The inactivation kinetics of bacteria and viruses by TiO2 photocatalysis typically follow a two-phase process. An initial rapid decline in microbial viability occurs due to ROS-mediated outer membrane damage, followed by a slower phase involving deeper oxidative destruction of internal cellular components. Gram-negative bacteria, with their thinner peptidoglycan layer, are generally more susceptible than Gram-positive species. However, prolonged exposure ensures effective inactivation of both types. Viral inactivation depends on the structure, with enveloped viruses being more vulnerable due to lipid membrane sensitivity to oxidation.

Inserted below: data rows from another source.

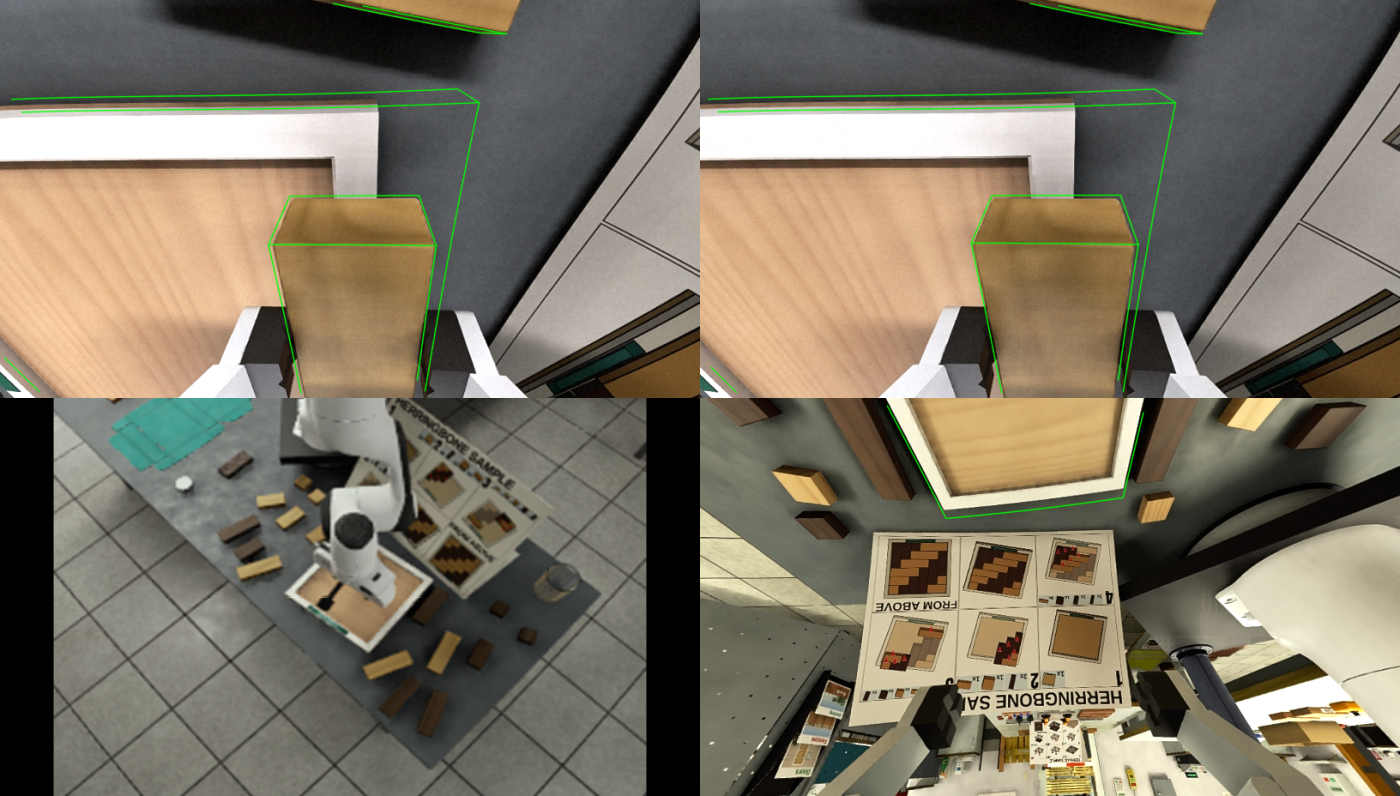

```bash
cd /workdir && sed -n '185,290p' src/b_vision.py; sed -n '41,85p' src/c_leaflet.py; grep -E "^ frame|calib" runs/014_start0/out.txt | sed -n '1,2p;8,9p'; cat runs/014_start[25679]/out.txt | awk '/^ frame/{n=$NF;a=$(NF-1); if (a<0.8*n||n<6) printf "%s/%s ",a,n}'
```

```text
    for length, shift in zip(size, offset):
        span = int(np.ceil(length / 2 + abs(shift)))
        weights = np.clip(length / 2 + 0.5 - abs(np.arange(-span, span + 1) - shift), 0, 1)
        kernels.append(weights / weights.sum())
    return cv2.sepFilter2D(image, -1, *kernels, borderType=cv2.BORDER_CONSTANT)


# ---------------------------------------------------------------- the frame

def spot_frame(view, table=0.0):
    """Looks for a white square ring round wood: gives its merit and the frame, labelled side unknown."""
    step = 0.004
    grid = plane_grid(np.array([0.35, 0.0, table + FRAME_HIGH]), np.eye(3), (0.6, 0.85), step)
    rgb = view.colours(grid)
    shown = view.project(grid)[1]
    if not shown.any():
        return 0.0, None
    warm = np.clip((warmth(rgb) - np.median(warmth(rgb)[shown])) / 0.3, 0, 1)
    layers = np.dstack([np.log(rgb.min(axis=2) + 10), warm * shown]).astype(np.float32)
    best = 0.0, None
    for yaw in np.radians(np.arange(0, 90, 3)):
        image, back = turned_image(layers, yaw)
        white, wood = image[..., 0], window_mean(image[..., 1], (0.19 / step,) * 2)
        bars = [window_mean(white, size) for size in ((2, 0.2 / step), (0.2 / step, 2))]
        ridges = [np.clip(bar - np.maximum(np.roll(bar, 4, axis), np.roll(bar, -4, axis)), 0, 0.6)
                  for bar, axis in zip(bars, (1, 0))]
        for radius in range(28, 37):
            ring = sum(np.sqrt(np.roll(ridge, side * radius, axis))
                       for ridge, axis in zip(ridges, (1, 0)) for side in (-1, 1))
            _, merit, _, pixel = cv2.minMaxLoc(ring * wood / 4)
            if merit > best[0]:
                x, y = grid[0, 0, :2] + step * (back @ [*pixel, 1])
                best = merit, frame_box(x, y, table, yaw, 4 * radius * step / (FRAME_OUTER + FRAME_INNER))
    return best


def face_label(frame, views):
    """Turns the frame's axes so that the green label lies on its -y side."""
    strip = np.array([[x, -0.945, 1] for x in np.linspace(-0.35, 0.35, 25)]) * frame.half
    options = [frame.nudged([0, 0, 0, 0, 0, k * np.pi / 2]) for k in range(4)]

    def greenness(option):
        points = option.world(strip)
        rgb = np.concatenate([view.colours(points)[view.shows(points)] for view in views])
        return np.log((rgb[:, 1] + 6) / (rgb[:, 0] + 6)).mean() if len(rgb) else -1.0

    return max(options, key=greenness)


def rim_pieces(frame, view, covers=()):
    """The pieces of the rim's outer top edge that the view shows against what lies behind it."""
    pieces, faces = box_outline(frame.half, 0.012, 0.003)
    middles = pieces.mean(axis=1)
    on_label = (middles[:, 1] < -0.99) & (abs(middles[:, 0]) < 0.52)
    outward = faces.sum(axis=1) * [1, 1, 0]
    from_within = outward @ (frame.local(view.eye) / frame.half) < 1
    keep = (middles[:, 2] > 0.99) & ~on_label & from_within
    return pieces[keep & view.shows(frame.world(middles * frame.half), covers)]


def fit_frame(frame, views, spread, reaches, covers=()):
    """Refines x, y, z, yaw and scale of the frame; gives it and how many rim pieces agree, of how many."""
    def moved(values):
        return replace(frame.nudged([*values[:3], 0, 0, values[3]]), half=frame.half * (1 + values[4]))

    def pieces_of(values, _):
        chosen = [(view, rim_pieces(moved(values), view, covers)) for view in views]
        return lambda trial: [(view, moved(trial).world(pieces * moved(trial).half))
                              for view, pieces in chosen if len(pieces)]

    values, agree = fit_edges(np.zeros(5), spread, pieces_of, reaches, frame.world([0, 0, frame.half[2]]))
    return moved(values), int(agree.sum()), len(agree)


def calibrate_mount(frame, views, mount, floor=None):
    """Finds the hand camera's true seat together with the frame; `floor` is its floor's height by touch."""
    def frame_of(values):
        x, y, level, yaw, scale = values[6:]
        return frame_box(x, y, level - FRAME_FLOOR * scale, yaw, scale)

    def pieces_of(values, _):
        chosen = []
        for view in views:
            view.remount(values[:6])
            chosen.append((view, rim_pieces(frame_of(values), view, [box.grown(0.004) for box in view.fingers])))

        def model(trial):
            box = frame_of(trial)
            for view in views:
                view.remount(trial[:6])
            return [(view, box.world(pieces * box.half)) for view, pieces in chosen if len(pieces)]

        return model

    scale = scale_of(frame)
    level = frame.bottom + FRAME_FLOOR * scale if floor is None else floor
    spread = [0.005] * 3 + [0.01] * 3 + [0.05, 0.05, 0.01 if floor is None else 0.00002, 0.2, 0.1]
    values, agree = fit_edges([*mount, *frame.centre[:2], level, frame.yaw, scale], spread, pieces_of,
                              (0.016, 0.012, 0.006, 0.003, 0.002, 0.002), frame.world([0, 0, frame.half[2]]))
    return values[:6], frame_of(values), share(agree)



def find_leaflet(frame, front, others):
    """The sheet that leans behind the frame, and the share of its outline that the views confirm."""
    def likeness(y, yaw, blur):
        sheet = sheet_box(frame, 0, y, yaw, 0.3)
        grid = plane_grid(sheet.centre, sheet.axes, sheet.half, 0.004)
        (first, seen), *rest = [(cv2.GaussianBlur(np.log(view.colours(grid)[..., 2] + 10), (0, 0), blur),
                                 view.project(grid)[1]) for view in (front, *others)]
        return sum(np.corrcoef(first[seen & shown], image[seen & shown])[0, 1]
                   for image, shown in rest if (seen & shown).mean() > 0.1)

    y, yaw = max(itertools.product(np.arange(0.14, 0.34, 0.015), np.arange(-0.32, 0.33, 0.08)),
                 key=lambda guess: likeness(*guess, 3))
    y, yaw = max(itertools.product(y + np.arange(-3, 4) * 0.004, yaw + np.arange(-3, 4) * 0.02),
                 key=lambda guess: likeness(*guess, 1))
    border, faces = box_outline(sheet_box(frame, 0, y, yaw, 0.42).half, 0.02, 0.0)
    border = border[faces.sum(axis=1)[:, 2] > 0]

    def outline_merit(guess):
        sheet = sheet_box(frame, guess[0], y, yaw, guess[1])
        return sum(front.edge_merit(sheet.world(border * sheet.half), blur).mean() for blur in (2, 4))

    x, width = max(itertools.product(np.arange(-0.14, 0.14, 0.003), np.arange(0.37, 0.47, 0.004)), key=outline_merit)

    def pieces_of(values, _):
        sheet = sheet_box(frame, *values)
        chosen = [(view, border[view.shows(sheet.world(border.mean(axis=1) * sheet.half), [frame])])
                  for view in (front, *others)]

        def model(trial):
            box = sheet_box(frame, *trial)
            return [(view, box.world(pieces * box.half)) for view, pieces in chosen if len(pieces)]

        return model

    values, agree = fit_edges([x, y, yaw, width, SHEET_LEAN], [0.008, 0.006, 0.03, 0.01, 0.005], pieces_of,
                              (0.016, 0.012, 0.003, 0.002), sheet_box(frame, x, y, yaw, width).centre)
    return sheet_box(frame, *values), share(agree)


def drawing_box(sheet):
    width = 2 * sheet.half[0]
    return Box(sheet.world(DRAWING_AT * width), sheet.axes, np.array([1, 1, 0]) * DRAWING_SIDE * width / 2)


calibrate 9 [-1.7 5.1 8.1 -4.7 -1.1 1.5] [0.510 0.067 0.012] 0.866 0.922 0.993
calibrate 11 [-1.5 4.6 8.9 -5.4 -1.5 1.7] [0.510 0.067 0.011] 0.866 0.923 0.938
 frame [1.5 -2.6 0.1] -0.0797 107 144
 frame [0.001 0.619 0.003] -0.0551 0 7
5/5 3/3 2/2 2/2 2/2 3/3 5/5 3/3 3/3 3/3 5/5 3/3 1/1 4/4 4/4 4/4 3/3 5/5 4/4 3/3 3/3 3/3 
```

Light-dependent efficacy is a defining feature of TiO2 photocatalysis. Ultraviolet (UV) light in the UVA range (315–400 nm) is most effective for activating pure TiO2 due to its bandgap energy requirements. However, modifications such as doping with nitrogen or carbon can extend light absorption into the visible spectrum. The intensity of light also influences ROS generation rates, with higher intensities typically accelerating microbial inactivation up to a saturation point. The duration of irradiation must be sufficient to ensure complete pathogen destruction, as partial exposure may allow cellular repair mechanisms to mitigate damage.

Material stability is crucial for sustained photocatalytic activity. TiO2 exhibits excellent chemical inertness and photostability, resisting degradation under prolonged UV exposure. However, surface fouling by organic residues or aggregation of nanoparticles can reduce efficiency over time. Strategies to enhance stability include immobilizing TiO2 on substrates like glass or metal oxides to prevent particle loss and maintain reactive surface area. The anatase phase of TiO2 is generally more photocatalytically active than rutile, though mixed-phase catalysts like P25 (approximately 80% anatase, 20% rutile) often show superior performance due to synergistic effects.

Environmental factors such as pH, humidity, and the presence of organic matter can influence photocatalytic efficiency. Neutral to slightly acidic pH conditions are optimal for ROS generation, while high humidity supports hydroxyl radical formation. Organic contaminants may compete with microbes for ROS, requiring adjusted treatment times. Despite these variables, TiO2 remains robust across diverse conditions, making it suitable for applications ranging from water disinfection to self-cleaning surfaces.

The antibacterial action of TiO2 has been demonstrated against a broad spectrum of pathogens, including Escherichia coli, Staphylococcus aureus, and influenza viruses. Quantitative studies report log reductions in microbial viability ranging from 3 to 6 orders of magnitude within hours of irradiation, depending on experimental conditions. The non-specific mechanism of ROS attack minimizes the risk of microbial resistance development, a significant advantage over conventional antibiotics.

In summary, TiO2 photocatalysis offers a potent, light-driven antimicrobial approach through ROS generation, membrane disruption, and oxidative inactivation. Its efficacy is tunable based on light parameters and material properties, while its stability ensures long-term usability. These characteristics position TiO2 as a valuable tool for combating bacterial and viral contamination in environmental and biomedical settings. Further optimization of light absorption and catalytic activity will expand its applicability across emerging antimicrobial challenges.